Dahası, daha yavaş küresel büyüme ve yükselen enflasyon, daha zengin ülkelerdeki daha sıkı finansal koşullarla birlikte, gelişmekte olan ekonomilerden sermaye çıkışlarını teşvik ediyor, onları para birimlerini devalüe etmeye ve faiz oranlarını artırmaya zorluyor. Dünya Bankası Başkanı David Malpass’ın yakın zamanda belirttiği gibi, “hiç bu kadar çok ülke aynı anda bir durgunluk yaşamamıştı.” Malpass, gelişmiş ekonomilerin teşvik politikalarının, fiyat artışlarını körükleyerek ve dünyadaki eşitsizliği artırarak sorunların daha da kötüleşmesine yardımcı olduğunu da sözlerine ekledi.

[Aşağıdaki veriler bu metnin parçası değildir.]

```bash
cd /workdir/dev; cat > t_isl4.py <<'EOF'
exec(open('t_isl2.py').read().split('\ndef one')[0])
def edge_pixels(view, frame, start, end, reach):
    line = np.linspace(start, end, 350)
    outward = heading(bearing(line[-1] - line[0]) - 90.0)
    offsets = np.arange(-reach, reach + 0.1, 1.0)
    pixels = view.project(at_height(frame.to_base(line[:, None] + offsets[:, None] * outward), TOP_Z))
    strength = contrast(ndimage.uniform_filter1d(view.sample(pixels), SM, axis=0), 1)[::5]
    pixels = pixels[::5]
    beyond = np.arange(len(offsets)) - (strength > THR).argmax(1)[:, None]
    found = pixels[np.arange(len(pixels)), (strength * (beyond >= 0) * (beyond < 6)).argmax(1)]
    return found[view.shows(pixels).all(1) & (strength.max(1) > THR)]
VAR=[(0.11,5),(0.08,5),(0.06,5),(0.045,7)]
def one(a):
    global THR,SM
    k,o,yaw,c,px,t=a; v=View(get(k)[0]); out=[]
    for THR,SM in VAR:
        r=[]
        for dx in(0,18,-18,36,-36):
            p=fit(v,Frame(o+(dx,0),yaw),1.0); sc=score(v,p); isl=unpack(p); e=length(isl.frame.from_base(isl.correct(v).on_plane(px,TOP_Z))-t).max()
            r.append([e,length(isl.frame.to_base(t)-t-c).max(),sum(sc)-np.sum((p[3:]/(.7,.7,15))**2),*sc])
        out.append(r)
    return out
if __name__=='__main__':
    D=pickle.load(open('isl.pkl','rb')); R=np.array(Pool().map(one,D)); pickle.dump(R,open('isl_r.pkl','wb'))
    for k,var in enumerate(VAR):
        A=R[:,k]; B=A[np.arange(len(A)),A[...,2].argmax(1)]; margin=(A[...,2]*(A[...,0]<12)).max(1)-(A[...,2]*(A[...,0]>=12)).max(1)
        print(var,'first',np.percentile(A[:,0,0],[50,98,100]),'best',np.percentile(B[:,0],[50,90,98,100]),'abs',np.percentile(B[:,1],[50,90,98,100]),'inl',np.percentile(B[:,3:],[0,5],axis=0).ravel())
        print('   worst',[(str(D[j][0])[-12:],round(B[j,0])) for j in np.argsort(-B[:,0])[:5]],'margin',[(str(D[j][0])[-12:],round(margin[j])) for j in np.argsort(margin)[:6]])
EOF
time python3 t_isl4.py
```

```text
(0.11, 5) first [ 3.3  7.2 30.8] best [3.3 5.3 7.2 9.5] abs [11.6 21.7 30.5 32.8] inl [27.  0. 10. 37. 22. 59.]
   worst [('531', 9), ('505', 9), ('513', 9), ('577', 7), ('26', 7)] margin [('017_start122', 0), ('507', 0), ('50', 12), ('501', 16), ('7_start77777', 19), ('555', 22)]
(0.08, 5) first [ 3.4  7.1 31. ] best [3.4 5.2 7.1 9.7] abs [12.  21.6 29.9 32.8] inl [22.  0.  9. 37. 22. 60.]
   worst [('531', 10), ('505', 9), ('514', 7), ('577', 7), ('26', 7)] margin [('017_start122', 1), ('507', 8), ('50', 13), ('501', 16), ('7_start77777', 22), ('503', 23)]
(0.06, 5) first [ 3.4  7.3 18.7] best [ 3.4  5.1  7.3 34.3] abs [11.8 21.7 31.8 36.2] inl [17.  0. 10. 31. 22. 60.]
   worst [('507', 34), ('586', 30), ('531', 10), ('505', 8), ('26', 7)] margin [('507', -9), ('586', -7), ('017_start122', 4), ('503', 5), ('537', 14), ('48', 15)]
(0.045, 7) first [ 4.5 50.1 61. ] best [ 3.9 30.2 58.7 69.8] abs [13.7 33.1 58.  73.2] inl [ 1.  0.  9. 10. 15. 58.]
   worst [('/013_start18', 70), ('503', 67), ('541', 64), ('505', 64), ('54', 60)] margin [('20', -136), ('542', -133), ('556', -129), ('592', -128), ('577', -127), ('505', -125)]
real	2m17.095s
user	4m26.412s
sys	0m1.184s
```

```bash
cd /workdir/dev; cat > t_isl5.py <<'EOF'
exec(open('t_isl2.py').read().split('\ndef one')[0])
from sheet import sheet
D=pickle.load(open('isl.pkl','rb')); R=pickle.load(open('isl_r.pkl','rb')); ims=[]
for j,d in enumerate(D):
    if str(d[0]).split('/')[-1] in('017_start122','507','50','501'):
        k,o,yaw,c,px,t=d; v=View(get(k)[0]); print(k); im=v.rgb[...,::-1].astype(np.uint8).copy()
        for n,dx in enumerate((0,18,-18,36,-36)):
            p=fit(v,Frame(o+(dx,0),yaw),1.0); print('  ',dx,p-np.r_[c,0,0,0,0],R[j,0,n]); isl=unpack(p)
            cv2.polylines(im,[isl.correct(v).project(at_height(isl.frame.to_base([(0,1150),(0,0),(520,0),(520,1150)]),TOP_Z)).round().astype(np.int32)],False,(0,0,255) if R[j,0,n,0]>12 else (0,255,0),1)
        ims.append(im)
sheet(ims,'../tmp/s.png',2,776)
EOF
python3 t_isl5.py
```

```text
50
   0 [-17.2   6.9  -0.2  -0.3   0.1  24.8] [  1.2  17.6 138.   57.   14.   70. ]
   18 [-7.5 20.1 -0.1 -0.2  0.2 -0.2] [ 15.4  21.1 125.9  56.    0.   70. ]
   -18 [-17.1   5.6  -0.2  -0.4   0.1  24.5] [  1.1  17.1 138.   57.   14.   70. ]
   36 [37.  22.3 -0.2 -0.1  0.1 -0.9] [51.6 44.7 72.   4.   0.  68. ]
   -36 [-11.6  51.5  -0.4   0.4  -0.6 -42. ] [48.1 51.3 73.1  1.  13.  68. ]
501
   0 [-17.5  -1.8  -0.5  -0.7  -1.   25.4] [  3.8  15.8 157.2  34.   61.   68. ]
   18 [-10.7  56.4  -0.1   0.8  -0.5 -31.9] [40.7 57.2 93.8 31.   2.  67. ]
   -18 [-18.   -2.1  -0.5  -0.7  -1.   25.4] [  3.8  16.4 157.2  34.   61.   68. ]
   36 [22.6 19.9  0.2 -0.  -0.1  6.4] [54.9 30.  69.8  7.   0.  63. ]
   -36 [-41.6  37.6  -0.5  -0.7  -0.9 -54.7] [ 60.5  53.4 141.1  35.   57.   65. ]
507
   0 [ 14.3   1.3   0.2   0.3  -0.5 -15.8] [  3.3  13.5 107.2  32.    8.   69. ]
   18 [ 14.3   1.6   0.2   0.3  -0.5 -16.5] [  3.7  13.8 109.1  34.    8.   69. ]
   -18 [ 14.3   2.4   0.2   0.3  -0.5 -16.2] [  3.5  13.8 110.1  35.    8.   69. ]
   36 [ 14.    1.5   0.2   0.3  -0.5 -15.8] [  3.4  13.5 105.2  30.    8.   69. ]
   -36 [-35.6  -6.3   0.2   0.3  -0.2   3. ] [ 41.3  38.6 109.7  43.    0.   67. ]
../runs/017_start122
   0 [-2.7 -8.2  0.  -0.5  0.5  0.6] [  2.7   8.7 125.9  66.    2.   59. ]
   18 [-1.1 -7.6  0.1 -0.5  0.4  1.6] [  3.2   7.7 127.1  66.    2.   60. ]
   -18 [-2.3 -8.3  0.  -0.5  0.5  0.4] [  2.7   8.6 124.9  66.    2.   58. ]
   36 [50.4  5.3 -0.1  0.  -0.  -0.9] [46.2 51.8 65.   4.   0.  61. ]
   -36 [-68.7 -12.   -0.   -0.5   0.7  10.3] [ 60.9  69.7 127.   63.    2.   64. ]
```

Bu sorunlara gerçekten küresel bir çözüm bulmak artık hayati önem taşıyor. Geçmişteki borç krizlerinde, zengin ülkeler IMF ve Dünya Bankası’nı uyum yükünü gelişmekte olan ekonomilere itmek için kullandılar ve yardım almadan önce reformlar yapmaları gerektiğini savundular. Ancak bugün borçlu düşük gelirli ekonomileri rahatsız eden en önemli güçler küresel ve kontrolleri ötesinde. IMF ve Dünya Bankası üye ülkelerin kaynaklarını bir araya getirmeli ve işbirliği yapmalı.
İyi haber şu ki, bu kurumlardaki güçlü hissedarlar kolektif eylem yeteneğine sahip olduklarını kanıtladılar. Örneğin, geçtiğimiz ağustos ayında, 650 milyar dolarlık yeni bir özel çekme hakkı tahsisini kabul ettiler (SDR’ler, IMF’nin rezerv varlığı).
Ancak, SDR’ler ülkelerin IMF kotalarına göre dağıtıldığından, tahsisin çoğu en büyük ekonomilere gitti. Daha da kötüsü, büyük IMF ve Dünya Bankası hissedarları kaynakları en çok ihtiyaç duyulan yerlere yönlendirmeyi başaramadılar. Bunun yerine, herhangi bir kayba maruz kalma olasılıklarını sınırlamak için, hızlı dağıtımı önleyen koşullarda ısrar etmeye devam ediyorlar. Bu yaklaşım aynı zamanda IMF’nin yeni Dayanıklılık ve Sürdürülebilirlik Vakfı’nı ve Dünya Bankası Grubu’nun acil durum finansmanını engellemekle tehdit ediyor.
Şimdi çok daha cesur bir kolektif yaklaşım gereklidir. Amerika Birleşik Devletleri, Çin, Japonya, Avrupa Birliği ve Birleşik Krallık, küresel güvenlik ve refaha bağlı. Kıtlığı, çatışmayı ve dünyayı durgunluğa sürükleyecek gelişmekte olan ülke borç krizini önlemek için birlikte çalışmalılar. Küresel buğday ve diğer tahıl pazarlarını sakinleştirmek ve ihracatın akmasını sağlamak için önlemler almak için birlikte hareket ederek kıtlığı önleyebilirler. Acil IMF ve Dünya Bankası yardımını şartlı olarak engellemeyerek çatışma riskini azaltabilirler. Ve hepsinin katıldığı bir borç yeniden yapılandırma mekanizması yaratarak DSSI’yı geliştirebilirler.
Günümüzün gelişmekte olan ülke krizini yönetmek için iki temel unsur çok önemli. Güçlü ülkeler, gelişmekte olan ekonomilere zarar veren dilenci-komşu ticaret, mali ve para politikalarından kaçınmalı. Ve IMF ve Dünya Bankası’ndaki birleşik kaynaklarını, felaketi önlemek için hızlı ve koşulsuz hareket etmek için kullanmalılar.
Daha yoksul ülkelerin karşı karşıya olduğu zorluklar eşi benzeri görülmemiş seviyede. Ve bu, daha zengin ekonomilerden gelen işbirlikçi tepkinin de olması gerektiği anlamına geliyor.